PyTorchEngine Multi-Node Deployment Guide#

To support larger-scale model deployment requirements, PyTorchEngine provides multi-node deployment support. Below are the detailed steps for deploying a tp=16 model across two 8-GPU nodes.

1. Create Docker Containers (Optional)#

To ensure consistency across the cluster environment, it is recommended to use Docker to set up the cluster. Create containers on each node as follows:

docker run -it \
    --network host \
    -v $MODEL_PATH:$CONTAINER_MODEL_PATH \
    openmmlab/lmdeploy:latest

[!IMPORTANT] Ensure that the model is placed in the same directory on all node containers.

2. Set Up the Cluster Using Ray#

2.1 Start the Head Node#

Select one node as the head node and run the following command in its container:

ray start --head --port=$DRIVER_PORT

2.2 Join the Cluster#

On the other nodes, use the following command in their containers to join the cluster created by the head node:

ray start --address=$DRIVER_NODE_ADDR:$DRIVER_PORT

run ray status on head node to check the cluster.

[!IMPORTANT] Ensure that DRIVER_NODE_ADDR is the address of the head node and DRIVER_PORT matches the port number used during the head node initialization.

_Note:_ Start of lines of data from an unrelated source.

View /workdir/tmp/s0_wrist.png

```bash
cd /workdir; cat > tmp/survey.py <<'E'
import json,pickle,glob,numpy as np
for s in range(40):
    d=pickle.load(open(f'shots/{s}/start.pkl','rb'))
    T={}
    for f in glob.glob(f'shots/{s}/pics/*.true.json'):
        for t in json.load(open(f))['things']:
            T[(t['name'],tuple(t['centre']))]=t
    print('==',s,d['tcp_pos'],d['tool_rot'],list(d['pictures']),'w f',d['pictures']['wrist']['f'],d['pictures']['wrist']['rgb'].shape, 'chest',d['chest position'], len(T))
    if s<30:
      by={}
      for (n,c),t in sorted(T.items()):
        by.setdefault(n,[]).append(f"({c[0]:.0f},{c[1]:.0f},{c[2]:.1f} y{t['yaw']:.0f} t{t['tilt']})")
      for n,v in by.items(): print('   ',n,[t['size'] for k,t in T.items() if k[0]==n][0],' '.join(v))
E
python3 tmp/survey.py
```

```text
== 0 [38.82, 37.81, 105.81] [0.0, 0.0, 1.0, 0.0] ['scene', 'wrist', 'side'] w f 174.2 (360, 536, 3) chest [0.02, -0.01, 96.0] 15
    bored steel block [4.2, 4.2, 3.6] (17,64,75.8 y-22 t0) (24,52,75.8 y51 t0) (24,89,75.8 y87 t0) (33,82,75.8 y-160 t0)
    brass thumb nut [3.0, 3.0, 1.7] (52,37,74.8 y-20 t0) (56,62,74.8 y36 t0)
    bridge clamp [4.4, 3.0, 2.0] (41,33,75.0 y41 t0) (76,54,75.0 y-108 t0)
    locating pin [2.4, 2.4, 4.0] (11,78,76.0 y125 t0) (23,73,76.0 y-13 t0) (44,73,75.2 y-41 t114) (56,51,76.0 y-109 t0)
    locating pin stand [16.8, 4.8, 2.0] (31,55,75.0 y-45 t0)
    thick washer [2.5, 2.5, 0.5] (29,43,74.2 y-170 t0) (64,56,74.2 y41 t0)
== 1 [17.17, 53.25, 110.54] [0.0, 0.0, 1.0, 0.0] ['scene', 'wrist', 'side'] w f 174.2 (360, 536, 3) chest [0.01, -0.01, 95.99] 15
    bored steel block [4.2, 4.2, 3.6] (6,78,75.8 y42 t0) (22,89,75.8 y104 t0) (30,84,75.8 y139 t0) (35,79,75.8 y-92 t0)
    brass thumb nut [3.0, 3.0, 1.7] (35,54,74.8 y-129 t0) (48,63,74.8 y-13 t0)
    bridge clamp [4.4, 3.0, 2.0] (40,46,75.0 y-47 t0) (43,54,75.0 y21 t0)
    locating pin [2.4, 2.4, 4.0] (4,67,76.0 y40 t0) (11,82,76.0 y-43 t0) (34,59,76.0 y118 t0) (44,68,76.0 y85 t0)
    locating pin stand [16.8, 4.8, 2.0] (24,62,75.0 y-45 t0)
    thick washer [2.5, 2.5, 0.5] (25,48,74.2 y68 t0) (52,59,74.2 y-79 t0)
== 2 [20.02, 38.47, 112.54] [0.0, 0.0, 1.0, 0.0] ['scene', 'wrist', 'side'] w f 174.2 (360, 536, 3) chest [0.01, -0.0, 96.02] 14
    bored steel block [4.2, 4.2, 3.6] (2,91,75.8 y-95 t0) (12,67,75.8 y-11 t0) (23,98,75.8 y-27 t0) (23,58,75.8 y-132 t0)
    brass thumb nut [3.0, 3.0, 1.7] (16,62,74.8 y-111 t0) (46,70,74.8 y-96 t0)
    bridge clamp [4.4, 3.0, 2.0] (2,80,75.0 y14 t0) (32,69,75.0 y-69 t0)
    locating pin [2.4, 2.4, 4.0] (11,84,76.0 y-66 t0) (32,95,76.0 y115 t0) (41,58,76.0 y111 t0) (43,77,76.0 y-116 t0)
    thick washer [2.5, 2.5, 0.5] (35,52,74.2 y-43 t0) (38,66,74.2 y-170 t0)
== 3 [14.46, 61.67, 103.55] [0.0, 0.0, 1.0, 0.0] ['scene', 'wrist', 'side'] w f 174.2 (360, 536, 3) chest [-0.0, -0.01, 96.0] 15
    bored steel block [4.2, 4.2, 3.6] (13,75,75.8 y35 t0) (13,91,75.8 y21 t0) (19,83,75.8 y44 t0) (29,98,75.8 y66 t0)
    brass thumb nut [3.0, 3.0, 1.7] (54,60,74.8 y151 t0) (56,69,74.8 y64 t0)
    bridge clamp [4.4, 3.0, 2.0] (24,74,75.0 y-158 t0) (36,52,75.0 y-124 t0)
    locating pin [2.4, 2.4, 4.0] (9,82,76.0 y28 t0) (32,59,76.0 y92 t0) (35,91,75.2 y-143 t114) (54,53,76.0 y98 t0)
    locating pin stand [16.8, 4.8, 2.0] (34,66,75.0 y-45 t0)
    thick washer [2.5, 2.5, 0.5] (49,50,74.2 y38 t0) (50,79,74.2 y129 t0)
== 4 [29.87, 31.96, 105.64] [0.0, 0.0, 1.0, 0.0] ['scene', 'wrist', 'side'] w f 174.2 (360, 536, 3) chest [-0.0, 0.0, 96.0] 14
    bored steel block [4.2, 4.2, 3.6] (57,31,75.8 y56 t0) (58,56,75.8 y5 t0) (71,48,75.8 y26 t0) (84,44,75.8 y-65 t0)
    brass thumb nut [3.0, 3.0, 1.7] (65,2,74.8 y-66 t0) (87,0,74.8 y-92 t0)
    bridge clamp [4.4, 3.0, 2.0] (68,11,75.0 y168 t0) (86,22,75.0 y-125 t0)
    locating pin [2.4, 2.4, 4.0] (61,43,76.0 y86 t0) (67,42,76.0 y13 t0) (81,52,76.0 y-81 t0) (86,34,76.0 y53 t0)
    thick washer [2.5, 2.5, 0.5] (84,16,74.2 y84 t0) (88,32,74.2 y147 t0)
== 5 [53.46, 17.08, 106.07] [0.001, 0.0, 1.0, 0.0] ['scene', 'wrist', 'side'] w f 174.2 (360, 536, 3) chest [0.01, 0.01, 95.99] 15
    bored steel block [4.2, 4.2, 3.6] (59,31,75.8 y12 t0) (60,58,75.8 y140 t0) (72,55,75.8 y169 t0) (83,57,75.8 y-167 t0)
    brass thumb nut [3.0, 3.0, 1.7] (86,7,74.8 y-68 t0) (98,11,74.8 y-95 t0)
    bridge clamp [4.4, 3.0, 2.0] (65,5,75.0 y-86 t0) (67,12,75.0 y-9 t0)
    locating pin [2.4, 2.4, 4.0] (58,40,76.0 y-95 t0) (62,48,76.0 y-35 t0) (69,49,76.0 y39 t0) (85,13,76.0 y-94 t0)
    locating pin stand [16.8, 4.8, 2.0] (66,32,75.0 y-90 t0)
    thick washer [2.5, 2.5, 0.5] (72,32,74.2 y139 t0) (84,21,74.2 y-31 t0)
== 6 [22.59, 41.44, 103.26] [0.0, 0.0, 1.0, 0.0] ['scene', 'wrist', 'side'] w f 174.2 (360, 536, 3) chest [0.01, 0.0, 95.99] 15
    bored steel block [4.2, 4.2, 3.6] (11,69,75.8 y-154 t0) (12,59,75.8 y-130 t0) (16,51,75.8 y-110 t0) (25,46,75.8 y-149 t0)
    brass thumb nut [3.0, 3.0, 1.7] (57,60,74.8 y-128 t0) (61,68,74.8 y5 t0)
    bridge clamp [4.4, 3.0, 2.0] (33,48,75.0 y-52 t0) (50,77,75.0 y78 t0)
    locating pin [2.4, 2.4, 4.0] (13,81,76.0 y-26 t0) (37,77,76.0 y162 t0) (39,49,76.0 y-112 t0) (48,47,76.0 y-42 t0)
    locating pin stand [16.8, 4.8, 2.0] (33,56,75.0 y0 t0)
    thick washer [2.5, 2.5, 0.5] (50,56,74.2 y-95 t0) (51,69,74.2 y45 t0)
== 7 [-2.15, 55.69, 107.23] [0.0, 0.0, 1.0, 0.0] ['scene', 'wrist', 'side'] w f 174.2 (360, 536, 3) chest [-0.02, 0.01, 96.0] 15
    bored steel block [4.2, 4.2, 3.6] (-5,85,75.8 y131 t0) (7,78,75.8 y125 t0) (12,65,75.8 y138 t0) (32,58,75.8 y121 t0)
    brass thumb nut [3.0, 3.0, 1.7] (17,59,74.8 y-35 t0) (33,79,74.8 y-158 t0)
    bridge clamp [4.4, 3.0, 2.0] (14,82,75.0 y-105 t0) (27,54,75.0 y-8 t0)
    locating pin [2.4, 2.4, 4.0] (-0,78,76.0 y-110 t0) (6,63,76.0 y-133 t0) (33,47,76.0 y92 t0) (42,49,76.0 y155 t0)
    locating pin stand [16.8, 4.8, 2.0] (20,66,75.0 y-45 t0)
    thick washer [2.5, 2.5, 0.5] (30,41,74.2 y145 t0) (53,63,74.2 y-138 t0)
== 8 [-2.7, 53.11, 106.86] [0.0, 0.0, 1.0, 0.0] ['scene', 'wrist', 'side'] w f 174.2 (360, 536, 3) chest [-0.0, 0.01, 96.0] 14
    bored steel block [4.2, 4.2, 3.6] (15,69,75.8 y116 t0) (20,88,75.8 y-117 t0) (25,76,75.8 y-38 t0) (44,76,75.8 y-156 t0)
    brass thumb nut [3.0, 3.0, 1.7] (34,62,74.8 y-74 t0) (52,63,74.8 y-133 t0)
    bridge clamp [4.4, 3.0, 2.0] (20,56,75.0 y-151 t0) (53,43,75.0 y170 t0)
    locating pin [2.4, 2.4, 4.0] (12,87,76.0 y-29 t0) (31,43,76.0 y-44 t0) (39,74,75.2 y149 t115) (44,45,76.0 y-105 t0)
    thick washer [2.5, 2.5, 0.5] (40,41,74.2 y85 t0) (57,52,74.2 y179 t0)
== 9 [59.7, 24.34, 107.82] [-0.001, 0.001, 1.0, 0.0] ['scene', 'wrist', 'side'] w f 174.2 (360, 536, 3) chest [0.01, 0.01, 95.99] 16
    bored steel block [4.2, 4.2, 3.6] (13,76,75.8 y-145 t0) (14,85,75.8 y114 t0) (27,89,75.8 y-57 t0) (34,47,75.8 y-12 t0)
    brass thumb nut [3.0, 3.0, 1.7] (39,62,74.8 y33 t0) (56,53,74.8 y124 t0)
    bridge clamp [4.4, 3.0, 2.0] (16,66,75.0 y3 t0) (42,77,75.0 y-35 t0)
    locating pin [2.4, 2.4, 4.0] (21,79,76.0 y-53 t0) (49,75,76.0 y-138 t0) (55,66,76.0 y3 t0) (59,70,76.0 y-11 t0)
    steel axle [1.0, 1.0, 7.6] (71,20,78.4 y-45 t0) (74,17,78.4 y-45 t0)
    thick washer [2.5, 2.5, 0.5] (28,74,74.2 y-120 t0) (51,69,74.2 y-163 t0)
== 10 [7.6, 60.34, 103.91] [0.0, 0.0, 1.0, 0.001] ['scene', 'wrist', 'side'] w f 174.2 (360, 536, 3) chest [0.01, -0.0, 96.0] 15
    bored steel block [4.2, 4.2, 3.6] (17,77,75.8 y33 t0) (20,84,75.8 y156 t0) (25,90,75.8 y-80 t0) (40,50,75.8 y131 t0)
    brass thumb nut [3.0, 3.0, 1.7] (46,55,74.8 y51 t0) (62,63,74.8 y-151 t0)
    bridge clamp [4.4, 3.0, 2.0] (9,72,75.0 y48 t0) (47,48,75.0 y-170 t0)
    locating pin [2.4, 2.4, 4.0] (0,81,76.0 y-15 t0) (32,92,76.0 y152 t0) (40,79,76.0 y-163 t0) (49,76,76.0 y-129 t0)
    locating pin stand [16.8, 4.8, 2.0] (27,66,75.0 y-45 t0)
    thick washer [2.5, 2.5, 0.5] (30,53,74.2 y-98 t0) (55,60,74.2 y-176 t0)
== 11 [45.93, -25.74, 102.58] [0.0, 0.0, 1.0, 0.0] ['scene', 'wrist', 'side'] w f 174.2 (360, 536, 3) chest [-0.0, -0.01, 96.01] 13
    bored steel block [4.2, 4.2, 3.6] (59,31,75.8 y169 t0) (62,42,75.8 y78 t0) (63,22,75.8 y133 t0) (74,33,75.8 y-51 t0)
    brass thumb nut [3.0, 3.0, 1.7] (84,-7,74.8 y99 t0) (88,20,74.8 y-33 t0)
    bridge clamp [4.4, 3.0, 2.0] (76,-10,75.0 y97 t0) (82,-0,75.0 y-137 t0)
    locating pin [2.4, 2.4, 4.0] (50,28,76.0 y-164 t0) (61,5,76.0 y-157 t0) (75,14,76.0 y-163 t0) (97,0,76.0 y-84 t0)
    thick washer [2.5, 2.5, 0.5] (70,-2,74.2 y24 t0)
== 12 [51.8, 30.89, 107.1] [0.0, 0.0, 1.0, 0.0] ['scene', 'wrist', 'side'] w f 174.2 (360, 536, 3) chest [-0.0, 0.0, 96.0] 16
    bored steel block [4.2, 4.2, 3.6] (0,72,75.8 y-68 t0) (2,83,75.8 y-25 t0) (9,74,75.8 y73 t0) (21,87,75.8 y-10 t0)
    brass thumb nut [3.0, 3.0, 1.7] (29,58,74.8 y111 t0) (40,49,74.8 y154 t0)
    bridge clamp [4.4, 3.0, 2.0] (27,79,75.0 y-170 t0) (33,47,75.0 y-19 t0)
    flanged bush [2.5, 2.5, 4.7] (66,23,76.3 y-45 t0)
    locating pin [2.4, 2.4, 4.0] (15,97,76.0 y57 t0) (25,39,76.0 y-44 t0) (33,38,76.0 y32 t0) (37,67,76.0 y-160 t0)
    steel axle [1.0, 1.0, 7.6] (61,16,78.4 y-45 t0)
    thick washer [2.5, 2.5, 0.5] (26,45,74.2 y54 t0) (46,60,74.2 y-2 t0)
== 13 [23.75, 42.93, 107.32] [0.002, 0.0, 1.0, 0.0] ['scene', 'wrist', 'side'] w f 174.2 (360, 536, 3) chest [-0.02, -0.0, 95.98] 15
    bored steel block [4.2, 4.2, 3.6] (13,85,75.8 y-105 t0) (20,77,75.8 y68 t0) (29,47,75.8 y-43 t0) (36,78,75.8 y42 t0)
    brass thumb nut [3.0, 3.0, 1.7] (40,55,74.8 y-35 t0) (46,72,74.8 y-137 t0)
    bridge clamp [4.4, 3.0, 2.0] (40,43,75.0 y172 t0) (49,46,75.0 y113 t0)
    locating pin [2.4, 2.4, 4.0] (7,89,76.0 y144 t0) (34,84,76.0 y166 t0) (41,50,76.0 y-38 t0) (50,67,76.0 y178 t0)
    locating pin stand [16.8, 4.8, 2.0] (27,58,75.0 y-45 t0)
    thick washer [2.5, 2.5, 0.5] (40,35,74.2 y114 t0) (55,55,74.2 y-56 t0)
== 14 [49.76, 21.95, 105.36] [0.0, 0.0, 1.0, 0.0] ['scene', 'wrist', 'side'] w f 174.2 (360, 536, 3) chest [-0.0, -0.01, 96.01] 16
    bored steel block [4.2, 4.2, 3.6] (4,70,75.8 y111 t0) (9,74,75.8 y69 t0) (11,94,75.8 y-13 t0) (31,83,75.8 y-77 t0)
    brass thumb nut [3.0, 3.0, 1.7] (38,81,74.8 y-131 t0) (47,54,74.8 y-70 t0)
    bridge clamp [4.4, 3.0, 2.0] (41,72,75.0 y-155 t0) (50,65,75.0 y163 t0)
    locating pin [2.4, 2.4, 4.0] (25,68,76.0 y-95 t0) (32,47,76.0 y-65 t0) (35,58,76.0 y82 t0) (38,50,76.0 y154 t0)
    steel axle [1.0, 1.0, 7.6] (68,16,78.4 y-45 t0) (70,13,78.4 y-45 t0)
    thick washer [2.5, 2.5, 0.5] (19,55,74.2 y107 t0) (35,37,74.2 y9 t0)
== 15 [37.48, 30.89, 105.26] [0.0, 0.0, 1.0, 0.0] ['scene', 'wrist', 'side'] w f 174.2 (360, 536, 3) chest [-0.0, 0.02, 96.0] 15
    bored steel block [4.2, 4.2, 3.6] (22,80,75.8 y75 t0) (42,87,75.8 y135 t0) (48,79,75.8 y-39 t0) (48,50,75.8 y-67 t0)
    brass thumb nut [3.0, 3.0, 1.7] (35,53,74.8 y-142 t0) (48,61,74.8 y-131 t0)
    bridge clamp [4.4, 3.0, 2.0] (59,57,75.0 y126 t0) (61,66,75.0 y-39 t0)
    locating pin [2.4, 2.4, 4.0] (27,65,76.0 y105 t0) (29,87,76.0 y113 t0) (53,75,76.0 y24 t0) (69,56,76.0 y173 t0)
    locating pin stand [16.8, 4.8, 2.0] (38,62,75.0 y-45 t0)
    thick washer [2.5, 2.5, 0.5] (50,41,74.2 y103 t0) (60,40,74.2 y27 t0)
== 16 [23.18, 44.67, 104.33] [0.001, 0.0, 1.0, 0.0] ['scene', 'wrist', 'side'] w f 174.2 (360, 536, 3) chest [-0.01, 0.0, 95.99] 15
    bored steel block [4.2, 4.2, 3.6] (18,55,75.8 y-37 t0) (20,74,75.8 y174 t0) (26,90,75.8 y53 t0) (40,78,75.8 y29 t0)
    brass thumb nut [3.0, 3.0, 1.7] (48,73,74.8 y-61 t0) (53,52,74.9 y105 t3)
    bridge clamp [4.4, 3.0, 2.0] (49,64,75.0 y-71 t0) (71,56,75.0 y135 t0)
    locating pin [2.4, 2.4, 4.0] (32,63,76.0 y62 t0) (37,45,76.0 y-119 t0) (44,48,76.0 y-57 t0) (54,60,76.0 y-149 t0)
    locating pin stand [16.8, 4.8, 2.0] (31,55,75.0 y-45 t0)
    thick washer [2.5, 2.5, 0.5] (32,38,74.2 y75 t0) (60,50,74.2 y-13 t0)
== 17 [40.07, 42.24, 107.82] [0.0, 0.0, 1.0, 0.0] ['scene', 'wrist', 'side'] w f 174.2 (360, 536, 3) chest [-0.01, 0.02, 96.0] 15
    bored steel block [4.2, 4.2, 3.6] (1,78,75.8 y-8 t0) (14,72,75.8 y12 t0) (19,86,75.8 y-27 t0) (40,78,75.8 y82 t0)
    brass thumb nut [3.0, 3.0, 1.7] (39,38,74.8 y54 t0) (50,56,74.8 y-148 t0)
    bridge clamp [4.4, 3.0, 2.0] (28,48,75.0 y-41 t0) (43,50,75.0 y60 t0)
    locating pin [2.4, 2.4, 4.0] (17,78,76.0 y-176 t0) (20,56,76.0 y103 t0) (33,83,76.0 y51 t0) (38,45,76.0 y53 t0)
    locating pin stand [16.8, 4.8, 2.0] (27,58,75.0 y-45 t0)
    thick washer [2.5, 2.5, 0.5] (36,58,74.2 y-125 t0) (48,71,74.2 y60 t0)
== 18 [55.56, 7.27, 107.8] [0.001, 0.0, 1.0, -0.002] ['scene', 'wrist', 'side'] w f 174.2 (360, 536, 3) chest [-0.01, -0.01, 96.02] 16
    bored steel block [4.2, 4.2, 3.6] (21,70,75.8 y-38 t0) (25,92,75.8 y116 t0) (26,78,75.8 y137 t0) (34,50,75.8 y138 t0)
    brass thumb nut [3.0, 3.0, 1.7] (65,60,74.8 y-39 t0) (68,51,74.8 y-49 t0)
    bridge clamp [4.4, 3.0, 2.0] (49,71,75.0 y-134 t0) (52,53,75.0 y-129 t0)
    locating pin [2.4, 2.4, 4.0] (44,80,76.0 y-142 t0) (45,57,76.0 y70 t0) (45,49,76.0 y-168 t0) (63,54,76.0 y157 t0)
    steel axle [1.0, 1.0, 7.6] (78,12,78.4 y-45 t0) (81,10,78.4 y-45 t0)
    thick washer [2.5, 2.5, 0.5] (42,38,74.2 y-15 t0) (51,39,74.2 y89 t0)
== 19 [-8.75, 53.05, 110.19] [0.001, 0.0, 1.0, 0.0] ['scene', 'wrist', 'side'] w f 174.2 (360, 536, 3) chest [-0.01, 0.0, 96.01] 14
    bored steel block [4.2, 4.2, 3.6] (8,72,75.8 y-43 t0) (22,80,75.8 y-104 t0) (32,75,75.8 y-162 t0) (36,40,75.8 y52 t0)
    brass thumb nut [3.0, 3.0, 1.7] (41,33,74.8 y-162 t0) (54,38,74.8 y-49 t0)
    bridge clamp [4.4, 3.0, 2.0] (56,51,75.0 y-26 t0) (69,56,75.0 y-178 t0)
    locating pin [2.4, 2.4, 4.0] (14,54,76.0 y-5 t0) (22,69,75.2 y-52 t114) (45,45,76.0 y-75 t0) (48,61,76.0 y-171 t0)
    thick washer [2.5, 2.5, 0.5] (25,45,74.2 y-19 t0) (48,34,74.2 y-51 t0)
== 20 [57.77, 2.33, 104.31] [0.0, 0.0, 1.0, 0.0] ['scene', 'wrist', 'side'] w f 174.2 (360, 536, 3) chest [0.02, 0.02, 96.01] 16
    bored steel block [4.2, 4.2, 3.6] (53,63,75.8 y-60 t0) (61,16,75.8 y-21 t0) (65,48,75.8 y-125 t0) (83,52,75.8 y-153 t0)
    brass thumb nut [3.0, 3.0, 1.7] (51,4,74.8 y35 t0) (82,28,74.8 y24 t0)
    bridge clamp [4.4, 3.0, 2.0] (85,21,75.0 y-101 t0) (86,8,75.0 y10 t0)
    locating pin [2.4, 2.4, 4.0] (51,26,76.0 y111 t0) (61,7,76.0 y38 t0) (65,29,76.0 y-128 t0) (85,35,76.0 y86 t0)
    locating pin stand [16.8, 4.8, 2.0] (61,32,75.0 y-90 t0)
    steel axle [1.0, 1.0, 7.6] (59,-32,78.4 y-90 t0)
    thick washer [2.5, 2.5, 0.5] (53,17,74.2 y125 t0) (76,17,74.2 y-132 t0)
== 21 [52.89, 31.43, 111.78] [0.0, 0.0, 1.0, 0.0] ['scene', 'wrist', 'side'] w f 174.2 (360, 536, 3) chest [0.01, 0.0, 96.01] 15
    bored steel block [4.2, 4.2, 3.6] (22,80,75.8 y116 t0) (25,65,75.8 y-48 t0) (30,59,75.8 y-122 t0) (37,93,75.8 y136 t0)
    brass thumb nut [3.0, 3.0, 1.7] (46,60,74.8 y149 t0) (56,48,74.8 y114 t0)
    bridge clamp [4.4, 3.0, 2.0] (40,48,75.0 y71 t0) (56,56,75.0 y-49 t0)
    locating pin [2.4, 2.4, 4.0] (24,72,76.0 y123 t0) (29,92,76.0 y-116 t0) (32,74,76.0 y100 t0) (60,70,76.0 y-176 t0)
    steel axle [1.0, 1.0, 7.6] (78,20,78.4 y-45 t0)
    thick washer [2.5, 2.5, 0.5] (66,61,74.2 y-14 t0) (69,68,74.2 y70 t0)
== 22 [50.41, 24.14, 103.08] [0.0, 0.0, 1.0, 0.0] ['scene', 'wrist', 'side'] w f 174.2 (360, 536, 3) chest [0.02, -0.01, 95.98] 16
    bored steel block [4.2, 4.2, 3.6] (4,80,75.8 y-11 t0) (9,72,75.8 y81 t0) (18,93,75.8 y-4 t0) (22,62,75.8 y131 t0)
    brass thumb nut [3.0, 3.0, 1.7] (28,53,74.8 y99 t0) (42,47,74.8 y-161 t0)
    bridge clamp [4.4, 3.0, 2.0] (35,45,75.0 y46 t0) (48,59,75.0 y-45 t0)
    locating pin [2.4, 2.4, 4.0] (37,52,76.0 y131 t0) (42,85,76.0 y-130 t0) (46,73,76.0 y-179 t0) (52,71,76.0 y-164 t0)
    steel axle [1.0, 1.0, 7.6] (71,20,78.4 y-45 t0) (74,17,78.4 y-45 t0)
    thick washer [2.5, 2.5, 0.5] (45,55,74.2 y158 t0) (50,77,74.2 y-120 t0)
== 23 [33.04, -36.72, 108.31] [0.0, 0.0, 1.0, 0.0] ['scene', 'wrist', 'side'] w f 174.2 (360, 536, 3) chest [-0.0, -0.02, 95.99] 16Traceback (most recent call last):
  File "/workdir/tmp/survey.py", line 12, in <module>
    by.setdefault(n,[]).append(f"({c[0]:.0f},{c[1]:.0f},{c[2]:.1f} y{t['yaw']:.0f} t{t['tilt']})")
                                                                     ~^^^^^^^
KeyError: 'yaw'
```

3. Use LMDeploy Interfaces#

In the head node’s container, you can use all functionalities of PyTorchEngine as usual.

3.1 Start the Server#

lmdeploy serve api_server \
    $CONTAINER_MODEL_PATH \
    --backend pytorch \
    --tp 16

3.2 Use the Pipeline#

from lmdeploy import pipeline, PytorchEngineConfig

if __name__ == '__main__':
    model_path = '/path/to/model'
    backend_config = PytorchEngineConfig(tp=16)
    with pipeline(model_path, backend_config=backend_config) as pipe:
        outputs = pipe('Hakuna Matata')

[!NOTE] PyTorchEngine will automatically choose the appropriate launch method (single-node/multi-node) based on the tp parameter and the number of devices available in the cluster. If you want to enforce the use of the Ray cluster, you can configure distributed_executor_backend='ray' in PytorchEngineConfig or use the environment variable LMDEPLOY_EXECUTOR_BACKEND=ray.


By following the steps above, you can successfully deploy PyTorchEngine in a multi-node environment and leverage the Ray cluster for distributed computing.

[!WARNING] To achieve better performance, we recommend users to configure a higher-quality network environment (such as using InfiniBand) to improve engine efficiency.